Recap from December Picks

Our Most Attractive Stocks (-1.2%) outperformed the S&P 500 (-2.2%) last month. Most Attractive Small Cap stock EMC Insurance Group (EMCI) gained 14% and Most Attractive Large Cap stock Elbit Systems (ESLT) was up 9%. 22 out of the 40 Most Attractive stocks outperformed the S&P 500.

On to January’s Picks

Our Most Attractive stocks for January were made available on January 7. Our Most Attractive stocks have high and rising returns on invested capital (ROIC) and low price to economic book value ratios.

Most Attractive Stock Feature for January: Garmin, Ltd (GRMN)

Garmin, LTD (GRMN), maker of personal GPS enabled products, is one of the additions to our Most Attractive stocks for January. Garmin has long been known as a provider of automobile mapping solutions, but has recently been transforming itself to better meet the needs of today’s technological landscape. Garmin’s stock price was up around 10% in 2014, but this year could be the beginning of a new phase for Garmin, one in which it becomes the growth stock it once was.

Not the GPS Company of Yesterday

Buying Garmin is betting on the continued turnaround of the company. An effective transition from automobile products to providing fitness trackers, smart watches, and other portable GPS products is paramount. 2014 will be the first year since 2011 that Garmin will have achieved revenue growth, and this can be attributed to the company’s ongoing shift from automobile to the new segments mentioned above.

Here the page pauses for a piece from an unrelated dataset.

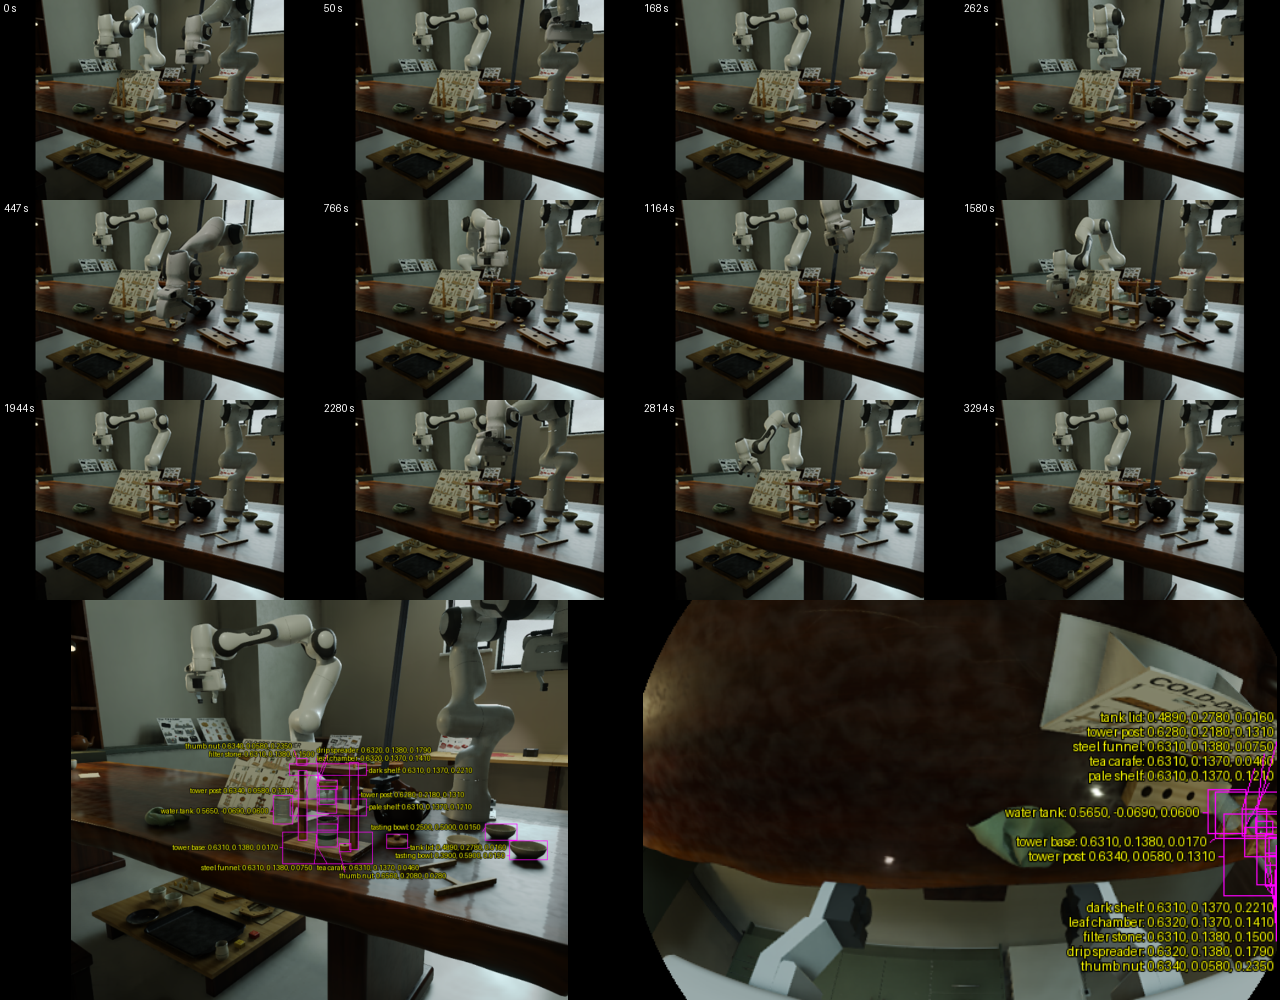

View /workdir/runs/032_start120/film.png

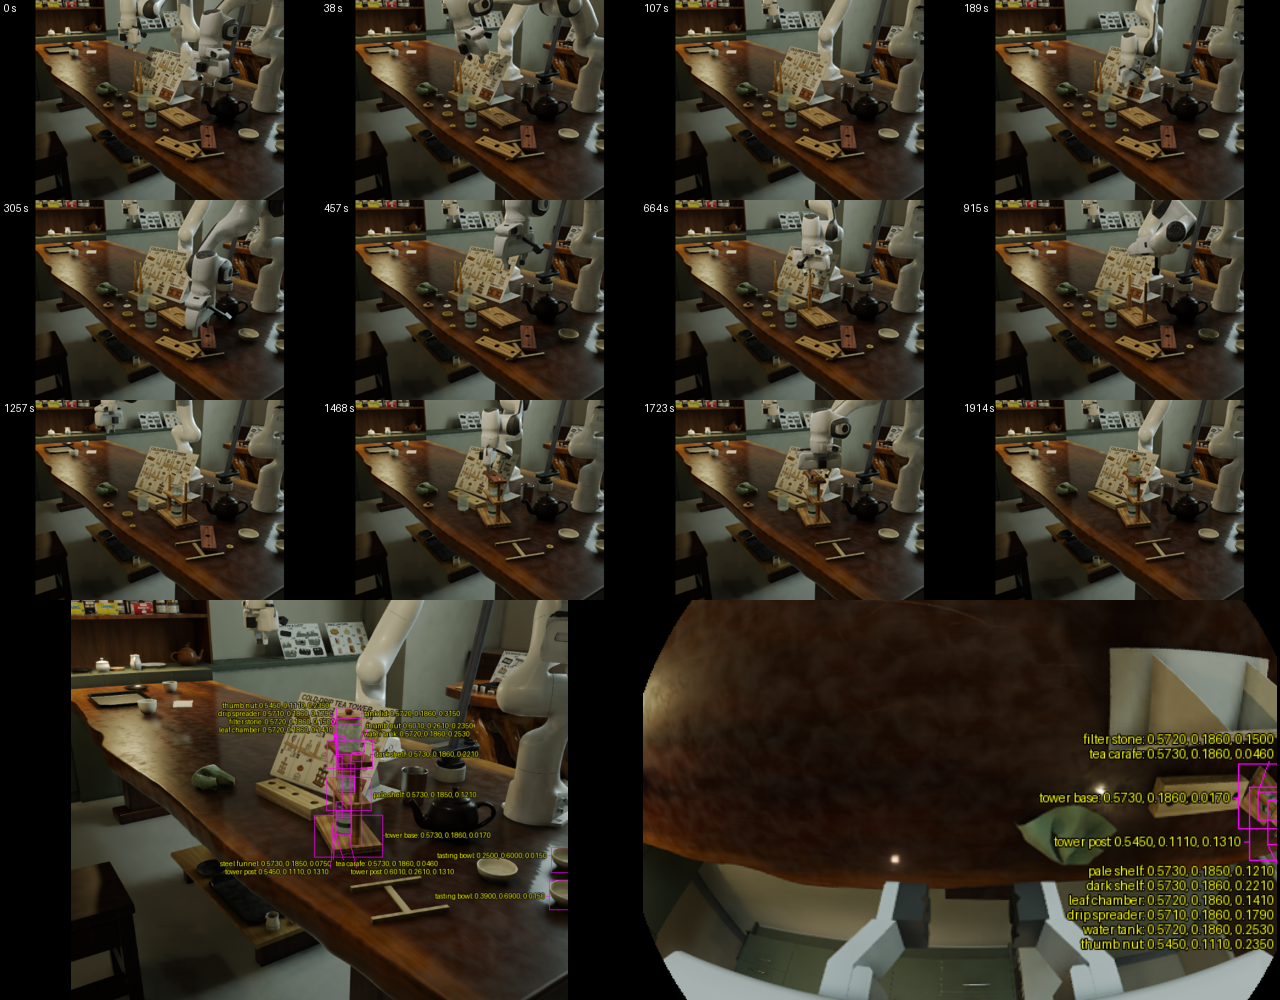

In 3Q14, Garmin announced overall revenue growth of 10% over the previous year. This growth is highlighted by 19% sales growth in the company’s Outdoor segment, 43% in its Fitness segment, and 12% in its Marine segment.. This growth is promising for Garmin going forward as it relies less on its automotive segment to provide majority of its revenues. Automotive sales still accounted for 44% of sales in 3Q14, down from 50% the year before. Figure 1 highlights how Garmin’s other product categories have grown since 2010.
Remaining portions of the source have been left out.